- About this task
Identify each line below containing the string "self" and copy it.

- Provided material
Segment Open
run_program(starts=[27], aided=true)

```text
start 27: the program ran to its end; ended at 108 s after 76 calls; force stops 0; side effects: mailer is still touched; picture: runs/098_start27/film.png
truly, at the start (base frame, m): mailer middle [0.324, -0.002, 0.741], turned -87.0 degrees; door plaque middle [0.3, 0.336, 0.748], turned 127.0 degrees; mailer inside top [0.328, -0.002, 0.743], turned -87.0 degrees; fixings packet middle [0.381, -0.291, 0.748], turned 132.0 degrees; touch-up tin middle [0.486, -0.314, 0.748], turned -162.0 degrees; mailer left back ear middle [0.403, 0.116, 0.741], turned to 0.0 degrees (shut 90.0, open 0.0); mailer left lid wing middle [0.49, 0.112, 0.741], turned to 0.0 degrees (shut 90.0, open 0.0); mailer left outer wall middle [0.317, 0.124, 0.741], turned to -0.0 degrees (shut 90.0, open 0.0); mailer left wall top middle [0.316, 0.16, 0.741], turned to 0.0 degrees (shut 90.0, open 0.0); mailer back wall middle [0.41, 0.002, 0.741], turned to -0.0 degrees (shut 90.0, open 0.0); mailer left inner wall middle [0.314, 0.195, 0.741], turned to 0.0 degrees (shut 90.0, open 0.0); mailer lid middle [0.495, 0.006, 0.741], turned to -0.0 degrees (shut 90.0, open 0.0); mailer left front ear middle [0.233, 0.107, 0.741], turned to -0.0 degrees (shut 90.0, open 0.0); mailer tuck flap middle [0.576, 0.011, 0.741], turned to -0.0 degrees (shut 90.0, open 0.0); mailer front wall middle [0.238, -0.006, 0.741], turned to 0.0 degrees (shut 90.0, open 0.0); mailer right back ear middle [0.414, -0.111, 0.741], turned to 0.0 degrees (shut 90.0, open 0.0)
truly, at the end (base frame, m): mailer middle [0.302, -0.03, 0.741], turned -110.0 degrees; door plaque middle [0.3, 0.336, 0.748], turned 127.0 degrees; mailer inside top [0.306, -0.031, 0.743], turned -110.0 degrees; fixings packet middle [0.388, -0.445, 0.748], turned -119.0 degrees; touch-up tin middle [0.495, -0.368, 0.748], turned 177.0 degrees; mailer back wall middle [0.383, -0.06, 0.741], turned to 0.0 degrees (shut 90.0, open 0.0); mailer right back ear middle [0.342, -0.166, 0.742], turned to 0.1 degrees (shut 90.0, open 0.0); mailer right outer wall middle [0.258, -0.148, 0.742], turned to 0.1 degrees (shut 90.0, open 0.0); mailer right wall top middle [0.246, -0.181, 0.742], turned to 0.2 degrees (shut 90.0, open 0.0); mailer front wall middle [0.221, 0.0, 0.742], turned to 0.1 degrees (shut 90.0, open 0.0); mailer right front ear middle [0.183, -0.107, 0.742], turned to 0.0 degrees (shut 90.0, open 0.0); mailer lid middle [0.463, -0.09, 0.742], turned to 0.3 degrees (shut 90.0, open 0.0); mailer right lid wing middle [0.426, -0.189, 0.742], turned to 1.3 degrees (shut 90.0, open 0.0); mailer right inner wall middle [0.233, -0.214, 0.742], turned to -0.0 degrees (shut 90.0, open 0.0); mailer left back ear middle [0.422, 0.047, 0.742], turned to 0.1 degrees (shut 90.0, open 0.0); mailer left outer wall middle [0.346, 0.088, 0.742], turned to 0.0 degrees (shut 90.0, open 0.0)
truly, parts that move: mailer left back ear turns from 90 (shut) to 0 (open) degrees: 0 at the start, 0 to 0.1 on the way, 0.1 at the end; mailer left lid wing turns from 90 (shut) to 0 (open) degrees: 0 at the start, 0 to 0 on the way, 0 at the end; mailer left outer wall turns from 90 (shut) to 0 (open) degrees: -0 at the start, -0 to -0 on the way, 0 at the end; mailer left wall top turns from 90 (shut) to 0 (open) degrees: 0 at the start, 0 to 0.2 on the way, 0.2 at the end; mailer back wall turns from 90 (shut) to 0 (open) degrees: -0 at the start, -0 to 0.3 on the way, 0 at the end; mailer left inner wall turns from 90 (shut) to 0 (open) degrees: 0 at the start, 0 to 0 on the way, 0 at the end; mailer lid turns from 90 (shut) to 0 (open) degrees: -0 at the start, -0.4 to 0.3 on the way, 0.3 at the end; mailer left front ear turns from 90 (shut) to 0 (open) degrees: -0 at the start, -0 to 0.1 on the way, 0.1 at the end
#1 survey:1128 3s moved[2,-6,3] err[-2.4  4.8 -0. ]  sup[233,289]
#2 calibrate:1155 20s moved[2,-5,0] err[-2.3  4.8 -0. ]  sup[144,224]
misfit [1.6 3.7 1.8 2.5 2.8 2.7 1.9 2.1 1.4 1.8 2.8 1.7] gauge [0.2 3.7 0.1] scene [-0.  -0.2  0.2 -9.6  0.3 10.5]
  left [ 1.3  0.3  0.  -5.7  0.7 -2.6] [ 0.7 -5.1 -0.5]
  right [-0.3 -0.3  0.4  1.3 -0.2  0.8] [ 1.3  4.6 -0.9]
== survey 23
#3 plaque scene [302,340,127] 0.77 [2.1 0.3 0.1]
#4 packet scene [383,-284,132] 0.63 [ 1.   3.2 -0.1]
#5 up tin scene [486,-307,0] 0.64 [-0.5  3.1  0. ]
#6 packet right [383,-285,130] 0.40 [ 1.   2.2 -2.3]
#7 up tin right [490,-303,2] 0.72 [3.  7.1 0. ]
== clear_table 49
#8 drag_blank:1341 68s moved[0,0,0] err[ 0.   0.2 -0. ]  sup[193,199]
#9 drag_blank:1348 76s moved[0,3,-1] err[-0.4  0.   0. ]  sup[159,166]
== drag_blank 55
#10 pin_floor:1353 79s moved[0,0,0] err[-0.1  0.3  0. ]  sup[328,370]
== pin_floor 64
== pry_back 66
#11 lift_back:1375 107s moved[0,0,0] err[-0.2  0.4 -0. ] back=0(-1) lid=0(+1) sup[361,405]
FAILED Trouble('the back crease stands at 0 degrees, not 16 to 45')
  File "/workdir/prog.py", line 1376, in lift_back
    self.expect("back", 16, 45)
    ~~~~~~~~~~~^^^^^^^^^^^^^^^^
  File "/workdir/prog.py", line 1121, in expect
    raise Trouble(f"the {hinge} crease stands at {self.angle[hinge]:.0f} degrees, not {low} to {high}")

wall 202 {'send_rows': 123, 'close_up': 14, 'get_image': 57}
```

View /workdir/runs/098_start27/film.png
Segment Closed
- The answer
    self.expect("back", 16, 45)
    raise Trouble(f"the {hinge} crease stands at {self.angle[hinge]:.0f} degrees, not {low} to {high}")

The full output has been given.